Myanmar (Burmese) text intelligence library — 14-strategy checking pipeline, dictionary building, and AI model training, from O(1) SymSpell lookups to ONNX-powered inference.

PyPI Python Version License: MIT Coverage Tests

Overview

mySpellChecker is a comprehensive text intelligence library built specifically for the Myanmar language. It covers three domains: a 14-strategy checking pipeline (from rule-based validation through grammar checking, N-gram context, hidden-compound and syllable-window detection, confusable and homophone detection, to ONNX-powered AI inference), a dictionary building pipeline (corpus ingestion, segmentation, N-gram frequency, SQLite packaging), and AI model training (semantic MLM fine-tuning with ONNX export). Since Myanmar script is written as a continuous stream without spaces between words, the library uses a multi-layer validation approach — starting with fast syllable-level checks and progressively applying deeper analysis including POS tagging, 8 grammar checkers, and context-aware semantic validation.

Key Features

Note: v1.0 supports Standard Burmese (Myanmar) only. Other Myanmar-script languages (Shan, Karen, Mon, etc.) and extended Unicode ranges are planned for future releases.

Checking Pipeline

  • 14-Strategy Validation Pipeline: Composable strategies from fast rule checks (sub-10ms) to AI inference, each layer building on the previous.
  • Syllable-First Architecture: Validates most errors at the syllable level before assembling into words for deeper analysis.
  • SymSpell Algorithm: Custom O(1) symmetric delete implementation with Myanmar-specific variant generation for fast correction suggestions.
  • N-gram Context Checking: Bigram/Trigram probabilities detect real-word errors (correct spelling, wrong context).
  • Hidden Compound Detection: Recovers multi-token compound typos that the segmenter over-splits into individually-valid syllables (e.g. ခုန်ကျစရိတ်ကုန်ကျစရိတ်).
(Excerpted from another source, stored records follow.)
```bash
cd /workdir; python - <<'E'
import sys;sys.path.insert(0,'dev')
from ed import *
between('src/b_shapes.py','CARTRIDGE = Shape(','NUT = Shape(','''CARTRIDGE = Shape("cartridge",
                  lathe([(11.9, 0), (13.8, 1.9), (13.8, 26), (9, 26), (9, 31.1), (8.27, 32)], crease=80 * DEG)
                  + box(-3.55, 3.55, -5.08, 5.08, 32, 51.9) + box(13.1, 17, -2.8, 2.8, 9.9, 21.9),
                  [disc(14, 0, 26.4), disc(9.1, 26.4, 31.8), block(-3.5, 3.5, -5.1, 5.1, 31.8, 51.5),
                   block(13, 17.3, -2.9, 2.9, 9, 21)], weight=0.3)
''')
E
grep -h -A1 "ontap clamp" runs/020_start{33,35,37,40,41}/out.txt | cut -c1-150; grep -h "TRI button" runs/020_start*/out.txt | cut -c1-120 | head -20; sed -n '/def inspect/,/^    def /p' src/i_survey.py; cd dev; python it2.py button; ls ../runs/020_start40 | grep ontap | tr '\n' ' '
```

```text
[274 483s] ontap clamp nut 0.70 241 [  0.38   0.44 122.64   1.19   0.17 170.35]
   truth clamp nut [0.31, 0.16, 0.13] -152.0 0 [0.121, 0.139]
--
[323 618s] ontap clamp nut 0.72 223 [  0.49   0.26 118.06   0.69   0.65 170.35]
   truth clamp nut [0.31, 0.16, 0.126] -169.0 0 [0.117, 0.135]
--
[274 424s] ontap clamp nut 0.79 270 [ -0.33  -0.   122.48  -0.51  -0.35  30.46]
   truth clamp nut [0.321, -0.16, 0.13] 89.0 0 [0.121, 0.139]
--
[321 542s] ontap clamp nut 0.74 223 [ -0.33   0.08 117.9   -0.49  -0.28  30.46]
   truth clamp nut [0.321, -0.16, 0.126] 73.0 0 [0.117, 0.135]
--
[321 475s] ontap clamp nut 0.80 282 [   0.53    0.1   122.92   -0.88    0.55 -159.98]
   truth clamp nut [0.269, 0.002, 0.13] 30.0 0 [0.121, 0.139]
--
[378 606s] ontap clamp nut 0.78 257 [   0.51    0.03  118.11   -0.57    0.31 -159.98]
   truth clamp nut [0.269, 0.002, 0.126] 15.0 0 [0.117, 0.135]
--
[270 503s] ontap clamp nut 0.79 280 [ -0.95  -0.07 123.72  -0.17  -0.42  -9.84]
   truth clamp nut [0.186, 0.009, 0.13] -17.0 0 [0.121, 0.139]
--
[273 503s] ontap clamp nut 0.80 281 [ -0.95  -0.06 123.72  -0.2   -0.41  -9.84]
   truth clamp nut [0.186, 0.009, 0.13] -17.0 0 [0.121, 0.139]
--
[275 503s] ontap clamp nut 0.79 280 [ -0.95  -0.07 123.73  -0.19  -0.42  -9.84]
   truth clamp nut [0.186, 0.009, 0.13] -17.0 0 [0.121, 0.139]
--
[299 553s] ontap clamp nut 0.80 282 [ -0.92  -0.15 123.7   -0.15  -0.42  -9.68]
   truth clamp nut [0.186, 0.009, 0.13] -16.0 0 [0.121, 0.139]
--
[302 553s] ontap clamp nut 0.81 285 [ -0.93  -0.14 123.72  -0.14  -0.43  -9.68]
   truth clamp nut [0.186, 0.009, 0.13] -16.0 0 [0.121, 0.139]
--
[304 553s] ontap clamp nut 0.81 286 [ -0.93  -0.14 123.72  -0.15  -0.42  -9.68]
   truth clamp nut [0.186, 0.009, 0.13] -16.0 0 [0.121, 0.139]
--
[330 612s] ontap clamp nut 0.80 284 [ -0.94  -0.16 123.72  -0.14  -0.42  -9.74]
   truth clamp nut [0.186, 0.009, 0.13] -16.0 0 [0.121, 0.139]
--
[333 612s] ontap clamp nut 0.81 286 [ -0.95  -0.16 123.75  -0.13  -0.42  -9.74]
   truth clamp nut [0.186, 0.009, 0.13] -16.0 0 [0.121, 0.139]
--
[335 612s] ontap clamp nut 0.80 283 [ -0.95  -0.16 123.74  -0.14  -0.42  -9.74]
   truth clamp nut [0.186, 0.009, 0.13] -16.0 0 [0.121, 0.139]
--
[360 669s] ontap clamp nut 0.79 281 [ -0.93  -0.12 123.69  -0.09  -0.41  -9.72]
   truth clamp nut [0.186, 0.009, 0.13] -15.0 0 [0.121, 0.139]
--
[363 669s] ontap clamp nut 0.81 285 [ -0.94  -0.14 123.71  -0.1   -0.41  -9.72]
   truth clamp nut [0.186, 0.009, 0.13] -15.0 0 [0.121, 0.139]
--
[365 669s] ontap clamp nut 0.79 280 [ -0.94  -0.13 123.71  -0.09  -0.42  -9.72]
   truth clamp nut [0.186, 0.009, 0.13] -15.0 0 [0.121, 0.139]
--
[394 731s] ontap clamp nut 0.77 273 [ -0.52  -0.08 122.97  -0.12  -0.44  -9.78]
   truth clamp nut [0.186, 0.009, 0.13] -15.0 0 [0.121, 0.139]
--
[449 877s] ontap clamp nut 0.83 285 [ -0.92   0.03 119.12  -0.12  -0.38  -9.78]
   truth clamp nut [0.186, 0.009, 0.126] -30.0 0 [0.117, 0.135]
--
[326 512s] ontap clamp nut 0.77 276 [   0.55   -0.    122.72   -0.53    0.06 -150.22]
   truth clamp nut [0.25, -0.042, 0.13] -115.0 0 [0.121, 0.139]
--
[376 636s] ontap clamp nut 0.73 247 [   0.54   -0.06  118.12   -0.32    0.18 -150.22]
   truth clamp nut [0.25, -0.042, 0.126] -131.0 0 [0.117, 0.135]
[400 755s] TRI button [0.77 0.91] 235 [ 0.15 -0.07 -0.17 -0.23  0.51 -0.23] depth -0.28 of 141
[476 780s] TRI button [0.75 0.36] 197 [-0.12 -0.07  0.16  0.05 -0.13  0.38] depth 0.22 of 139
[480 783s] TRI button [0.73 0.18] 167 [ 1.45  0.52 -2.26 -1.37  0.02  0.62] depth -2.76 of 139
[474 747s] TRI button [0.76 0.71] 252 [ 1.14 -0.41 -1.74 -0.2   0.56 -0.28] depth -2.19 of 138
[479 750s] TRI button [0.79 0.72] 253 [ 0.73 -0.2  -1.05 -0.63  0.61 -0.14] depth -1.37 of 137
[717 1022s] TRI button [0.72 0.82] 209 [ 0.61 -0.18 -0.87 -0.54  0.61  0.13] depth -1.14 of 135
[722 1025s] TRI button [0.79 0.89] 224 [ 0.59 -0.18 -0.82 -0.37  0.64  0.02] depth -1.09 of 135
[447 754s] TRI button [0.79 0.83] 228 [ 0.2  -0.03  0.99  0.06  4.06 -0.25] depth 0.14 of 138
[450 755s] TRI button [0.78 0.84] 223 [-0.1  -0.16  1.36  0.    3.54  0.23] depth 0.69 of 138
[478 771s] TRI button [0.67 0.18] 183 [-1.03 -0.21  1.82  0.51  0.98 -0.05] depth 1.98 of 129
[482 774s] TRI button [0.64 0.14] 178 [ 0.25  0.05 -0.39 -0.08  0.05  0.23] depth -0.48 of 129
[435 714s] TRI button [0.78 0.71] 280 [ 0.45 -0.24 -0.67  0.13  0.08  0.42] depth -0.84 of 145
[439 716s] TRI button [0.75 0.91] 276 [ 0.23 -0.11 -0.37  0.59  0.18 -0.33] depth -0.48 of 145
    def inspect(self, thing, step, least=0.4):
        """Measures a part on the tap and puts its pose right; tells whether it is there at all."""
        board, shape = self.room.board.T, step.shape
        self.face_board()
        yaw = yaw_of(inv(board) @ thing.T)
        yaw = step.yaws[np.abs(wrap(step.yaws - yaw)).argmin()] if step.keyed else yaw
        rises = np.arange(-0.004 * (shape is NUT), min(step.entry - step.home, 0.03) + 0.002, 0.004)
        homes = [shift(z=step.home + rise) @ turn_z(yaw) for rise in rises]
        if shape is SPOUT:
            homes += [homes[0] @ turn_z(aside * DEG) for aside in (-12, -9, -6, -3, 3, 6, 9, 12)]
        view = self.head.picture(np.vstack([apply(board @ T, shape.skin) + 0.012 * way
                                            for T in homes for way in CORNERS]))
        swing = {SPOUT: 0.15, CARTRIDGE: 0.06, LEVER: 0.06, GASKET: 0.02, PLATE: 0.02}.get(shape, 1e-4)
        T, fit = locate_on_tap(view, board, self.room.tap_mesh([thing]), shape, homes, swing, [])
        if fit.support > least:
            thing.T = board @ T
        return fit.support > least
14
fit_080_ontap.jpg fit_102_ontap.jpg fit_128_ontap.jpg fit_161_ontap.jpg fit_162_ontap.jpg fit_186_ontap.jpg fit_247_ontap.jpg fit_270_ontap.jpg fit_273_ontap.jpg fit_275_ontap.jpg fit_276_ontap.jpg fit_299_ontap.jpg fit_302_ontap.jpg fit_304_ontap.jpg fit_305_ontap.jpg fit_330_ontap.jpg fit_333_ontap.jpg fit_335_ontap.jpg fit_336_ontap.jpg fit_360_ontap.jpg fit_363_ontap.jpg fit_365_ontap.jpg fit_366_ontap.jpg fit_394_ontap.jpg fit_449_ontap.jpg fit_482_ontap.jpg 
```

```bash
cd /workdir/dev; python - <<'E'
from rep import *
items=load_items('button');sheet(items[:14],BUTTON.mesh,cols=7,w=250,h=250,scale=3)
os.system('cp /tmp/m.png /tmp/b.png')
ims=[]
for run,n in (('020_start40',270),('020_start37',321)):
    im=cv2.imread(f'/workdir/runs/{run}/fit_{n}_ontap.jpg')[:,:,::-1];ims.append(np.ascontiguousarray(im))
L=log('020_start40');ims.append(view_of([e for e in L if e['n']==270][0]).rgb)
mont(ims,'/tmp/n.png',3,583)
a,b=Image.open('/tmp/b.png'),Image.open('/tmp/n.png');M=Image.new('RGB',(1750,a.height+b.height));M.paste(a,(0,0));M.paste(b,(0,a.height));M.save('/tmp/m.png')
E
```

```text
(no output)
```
Walks curated-vocabulary bigram/trigram windows and verifies against high-frequency dictionary compounds.
  • Syllable-Window OOV Detection (opt-in): Complementary structural-phase detector that enumerates syllable-windows across adjacent words and consults SymSpell for high-frequency near-matches.
  • Homophone Detection: Bidirectional N-gram analysis catches sound-alike word errors with frequency-aware guards.
  • Confusable Detection: Multi-layer valid-word confusion detection — statistical bigram, MLP classifier, and MLM semantic analysis.
  • Meta-Classifier Post-Filter: Logistic regression model (41 features) replaces manual per-strategy confidence thresholds; compound-aware features in the v2 model drive FPR reduction.
  • Grammar Checking: 8 specialized checkers — Aspect, Classifier, Compound, MergedWord, Negation, Particle, TenseAgreement, Register.
  • POS Tagging: Pluggable backends — Rule-Based (fast), Viterbi HMM (balanced), Transformer (93% accuracy).
  • Joint Segmentation: Simultaneous word segmentation and POS tagging in a single pass.
  • Suffix-Aware Re-Segmentation: DefaultSegmenter post-processes oversized tokens and colloquial-locative merges (e.g. ရန်ကုန်မာ[ရန်, ကုန်, မာ]) for cleaner downstream validation.
  • Compound & Morpheme Handling: DP-based compound resolution, ternary compound splits in morpheme correction, productive reduplication validation.
  • AI Semantic Checking (Optional): ONNX masked language model for context-aware validation.
  • Named Entity Recognition: Heuristic and Transformer-based NER to reduce false positives on names and places.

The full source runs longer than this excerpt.